Significance of the Scheme

  • Increase in the income: This program provides landowners with a stable and continuous source of income for 25 years by using dry / non-cultivable land.
  • Employment: It will also help increase green energy production and create jobs in rural areas, later enabling the government sector to solarize pipe wells and pump water irrigation projects.
  • Energy availability and security: This system makes available local solar / other renewable energy sufficient to power rural load centers and agricultural pump units that primarily need electricity during the day.
  • Reduction of transmission loss: These power plants are distributed near agricultural loads or substations, reducing transmission losses for STUs and Discom. In addition, this program helps Discom achieve its RPO goals.
  • Cost reduction: Solar pumps save diesel costs for operating diesel pumps and provide farmers with a reliable source of irrigation through solar pumps.
  • Environmentally Friendly: This program helps prevent harmful pollution from the operation of diesel pumps.
  • Achieve national goals: This supports India's commitment to increase the percentage of installed electricity capacity from non-fossil fuels to 40% by 2030.

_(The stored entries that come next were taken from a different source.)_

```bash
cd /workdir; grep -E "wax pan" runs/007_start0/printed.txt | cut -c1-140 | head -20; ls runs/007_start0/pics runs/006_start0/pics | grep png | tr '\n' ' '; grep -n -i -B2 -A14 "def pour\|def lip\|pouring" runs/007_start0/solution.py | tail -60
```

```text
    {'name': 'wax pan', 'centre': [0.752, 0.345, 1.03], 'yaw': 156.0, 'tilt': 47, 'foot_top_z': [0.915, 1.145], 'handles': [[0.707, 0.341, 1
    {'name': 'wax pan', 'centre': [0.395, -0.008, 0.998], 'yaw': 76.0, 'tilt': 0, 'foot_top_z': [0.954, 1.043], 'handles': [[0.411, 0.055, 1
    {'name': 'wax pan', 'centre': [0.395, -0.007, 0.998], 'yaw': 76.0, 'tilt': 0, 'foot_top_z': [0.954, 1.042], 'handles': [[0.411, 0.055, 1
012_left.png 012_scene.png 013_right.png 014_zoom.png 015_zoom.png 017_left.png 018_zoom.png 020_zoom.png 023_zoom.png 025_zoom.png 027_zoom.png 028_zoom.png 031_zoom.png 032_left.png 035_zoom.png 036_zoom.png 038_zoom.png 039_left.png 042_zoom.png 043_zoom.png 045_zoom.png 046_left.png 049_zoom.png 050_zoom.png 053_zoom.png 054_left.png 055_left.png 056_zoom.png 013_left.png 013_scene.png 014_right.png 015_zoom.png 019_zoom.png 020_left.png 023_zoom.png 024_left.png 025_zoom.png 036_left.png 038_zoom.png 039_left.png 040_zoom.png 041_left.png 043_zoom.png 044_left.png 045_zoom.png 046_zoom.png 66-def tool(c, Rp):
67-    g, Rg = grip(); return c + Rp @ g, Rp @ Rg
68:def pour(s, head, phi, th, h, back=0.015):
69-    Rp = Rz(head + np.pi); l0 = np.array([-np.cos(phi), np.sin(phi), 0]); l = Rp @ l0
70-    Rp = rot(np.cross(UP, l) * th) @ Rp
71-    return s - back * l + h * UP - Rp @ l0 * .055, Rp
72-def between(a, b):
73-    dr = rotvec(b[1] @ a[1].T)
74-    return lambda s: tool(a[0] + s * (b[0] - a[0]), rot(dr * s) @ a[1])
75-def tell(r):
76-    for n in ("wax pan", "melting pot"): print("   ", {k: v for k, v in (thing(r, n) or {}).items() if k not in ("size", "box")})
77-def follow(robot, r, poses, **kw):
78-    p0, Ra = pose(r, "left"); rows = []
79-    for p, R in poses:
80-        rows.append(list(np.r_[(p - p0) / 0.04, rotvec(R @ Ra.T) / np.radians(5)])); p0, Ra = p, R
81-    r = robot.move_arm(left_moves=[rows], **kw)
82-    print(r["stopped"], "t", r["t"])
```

  • Regulation: Very few federal states have started bidding or commissioning projects for solar feed-ins or grid-connected pumps.
  • Operational and technical: Discoms is more utility than distributed PV (under the program) because of the higher cost of distributed PV and the loss of location benefits due to the exemption from interstate transmission system (ISTS) fees
  • Financially: The current barriers to their introduction are concerns about their economic feasibility in the face of high agricultural subsidies, supplying excess electricity when selling water or irrigating additional land.
  • Lack of Credit: In addition, many unsecured farmers do not have access to bank credit.
  • Lack of trust: The grid connection model requires the pump to be measured and billed for billing, but lacks trust between the farmer and the nightclub.
  • Awareness: barriers include limited awareness of solar pumps and the inability of farmers to pay upfront payments.
  • COVID: The pandemic turmoil, limited purchases from the state, and implementation challenges all affected the implementation of the program.


Way Forward:

  • Extending the Scheme: Extending PM KUSUM's schedule to 2022 and beyond will allow DISCO to coordinate this scheme with its electricity procurement plan.
  • Create a fair competition for distributed solar systems: To counter the prejudice against distributed solar energy, address substation counterparty risk and grid failure risk, standardize pricing to reflect the higher costs of distributed power plants, and solar system ISTS.
  • Optimize land management: Optimize land management through coordination between departments. This helps reduce delays in leasing or converting farmland for non-agricultural purposes such as solar power.
  • Innovative solution: Government should innovative solutions to fund the contributions of farmers. Government need out-of-the-box solutions, such as the Karnataka pilot project, a special vehicle for farmers to help farmers install solar power plants on their farms.
  • Intelligent solution: Build trust by deploying solutions such as smart meters and smart transformers and working with farmers.